Regarding tumoral cells, the GFP/mCherry L5178Y cell line presented high expression of the DR5 TRAIL receptor, indicating its possible sensibility to cell death with this treatment. L5178Y has not been reported as capable of developing metastasis; however, in our results in a murine model, we detected that the GFP/mCherry L5178Y cell line could migrate to the liver (in 22 days). Furthermore, we confirmed the morphological characteristics associated with setting up metastatic disease, offering an in vivo model to study antineoplastic drugs or agents with antitumor and antimetastatic activity. A macroscopic analysis of treated right gastrocnemius allowed a comparison of anatomopathological differences, suggesting that in contrast to the saline solution control group, where the presence of neoplastic tissue was evident, in transduced BM-MSC groups, only striated skeletal muscle was observed in the right lower leg. mCherry fluorescence intensity showed that the IL-12 BM-MSC treated group had a significantly reduced (p < 0.05) fluorescent signal in the right gastrocnemius. It is important to note that other studies required multiple doses of MSC to observe the antitumoral [4,18] and antimetastatic activity [21]. In our study, the treatments showed a reduction in tumor growth in large-volume tumors, and metastasis was reduced but not eliminated. The poor antimetastatic effectivity is related to the lack of homing to the liver due to its limitation in tumor stroma and cell death [4]. Thus, changes in treatment with the application of multiple doses of MSC should improve the outcome, as demonstrated at the study’s end when transduced BM-MSC were eliminated from the inoculation site.
Using a semiquantitative scale, we found that IL-12 BM-MSC treatment has the greatest efficiency for reducing morphological alterations and tumor cell infiltration in the right gastrocnemius. Combined treatment with sTRAIL plus IL-12 or IL-12 alone similarly reduced the tumor cell infiltrate and morphological alterations related to metastases in the liver. Although IL-12 had an antimetastatic effect in other studies [15,21,23], in this study, tissue changes related to metastasis continued in the treated groups. This finding could be related to MSC doses and the inoculation site.

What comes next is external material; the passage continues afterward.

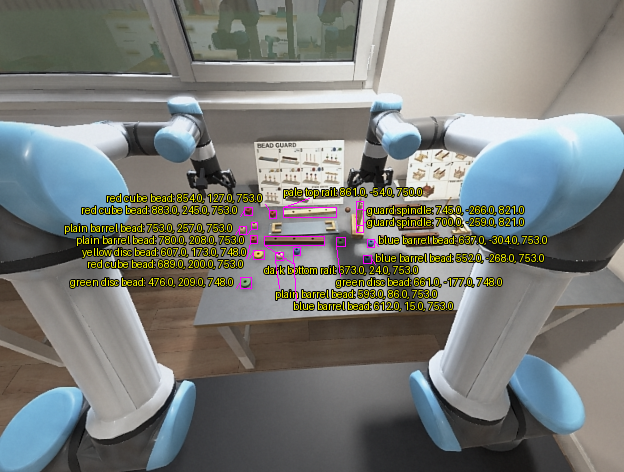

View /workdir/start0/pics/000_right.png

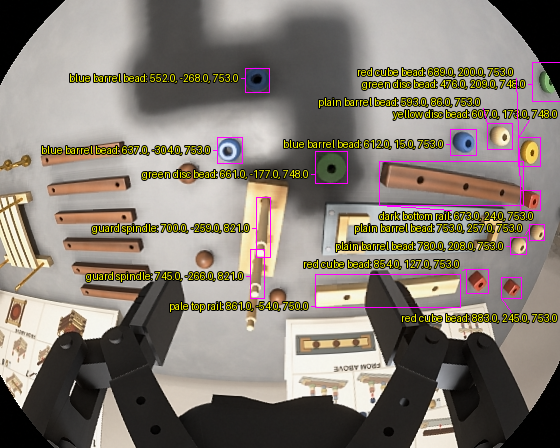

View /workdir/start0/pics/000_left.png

Thus, BM-MSC overexpressing antitumoral products can limit tumor growth and improve apoptosis when focally administered [28]; nevertheless, they can reduce metastasis development.
TRAIL induces apoptosis by activation of the caspase 8 receptor [4]. However, even with proapoptotic receptors, tumoral cells can develop resistance to apoptosis, as demonstrated in colon, breast, and liver cancer and leukemia. The main mechanism is the overexpression of FLIP, which in turn blocks the DISC complex. Another mechanism is the overexpression of BCL-2 anti-apoptotic members, which inhibit apoptosis mediated by mitochondria. Moreover, TRAIL-resistant cells possess higher activation of the NF-kβ pathway related to cell proliferation [29]. The lack of additive effect of TRAIL and IL-12 could be associated with resistance development of lymphoma cells, which keeps as a perspective for future research.
There are some concerns about the systemic use of IL-12, as there is a risk of developing metabolic acidosis, hepatitis, renal failure, and death in clinical trials. Furthermore, local IL-12 application does not generate toxicity and can eliminate tumors, as it is more regulated by the organism [17,19]. IL-12 induces IFN-γ release and infiltration of CD4+, CD8+ T cells, NK cells, and dendritic cells into the tumor, evidencing its potential use in immunotherapy [23,30]. At the same time, MSC gene modification with adenoviral vectors for IL-12 expression could present more intense antitumoral effects than recombinant plasmid vectors or naïve MSC. Moreover, even when it is demonstrated that naïve MSC can produce limited amounts of TRAIL [31], the use of naïve MSC might present adverse effects as it increases cancer cell migration due to its immunosuppressor properties in hypoxia [14]. We observed that mice tumors treated with naïve BM-MSC resume growth after day 20; further, they present abundant tumoral cell infiltrates and severe dysplasia in the right gastrocnemius and the liver. Current research focuses on using MSC, or adipose stem cells (ASC) stimulated with cells such as M1 macrophages to improve the production of TRAIL without gene manipulation for short-term clinical application [32]; however, this concept needs more research.
This study confirms the antitumoral activity of IL-12 BM-MSC as an alternative treatment for lymphoma. Although we anticipated that the combination of treatments potentiated the action of both proteins, the in vivo model showed the same efficacy as the individual use of IL-12. This finding indicates a possible resistance mechanism of cancer cells to apoptosis by TRAIL or the need for another delivery option for treatment. Nevertheless, our results bring new insights and questions for cancer research.

5. Conclusions

We found that BM-MSC expressing sTRAIL plus IL-12 or only IL-12 is a potential strategy against lymphoma solid tumors, reducing tumor growth and increasing survival in a murine lymphoma model with only one dose of 1 × 106 cells. However, for this model, there was not a significative additive effect with BM-MSC expressing sTRAIL. Moreover, both treatments reduced the progression of morphological changes related to liver metastasis.

Author Contributions

A.G.Q.-R. contributed to designing, performing experiments, analysis, and discussion of results. H.G.M.-R. and S.L.S.-F. helped to design experiments. A.M.R.-E. contributed to designing and analyzing results. A.Y.L.-F. helped in the management and in the care with murine model. P.D.-G. helped to design experiments. A.S.-D. helped in the standardization of immunohistochemistry and with the software of the fluorescence microscope. J.F.M.-D.l.G. helped with the analysis of results and statistical analysis. C.A.G.-V. contributed to designing of transgenes of lentivirus. J.F.I. edited the text, analyzed the results, and reviewed the final manuscript. E.N.G.-T. contributed to the design of experiments, analysis of the results, discussion, and correction of the manuscript. A.G.Q.-R. and E.N.G.-T. confirm the authenticity of all the raw data. All authors have read and agreed to the published version of the manuscript.

Funding

This research received no external funding.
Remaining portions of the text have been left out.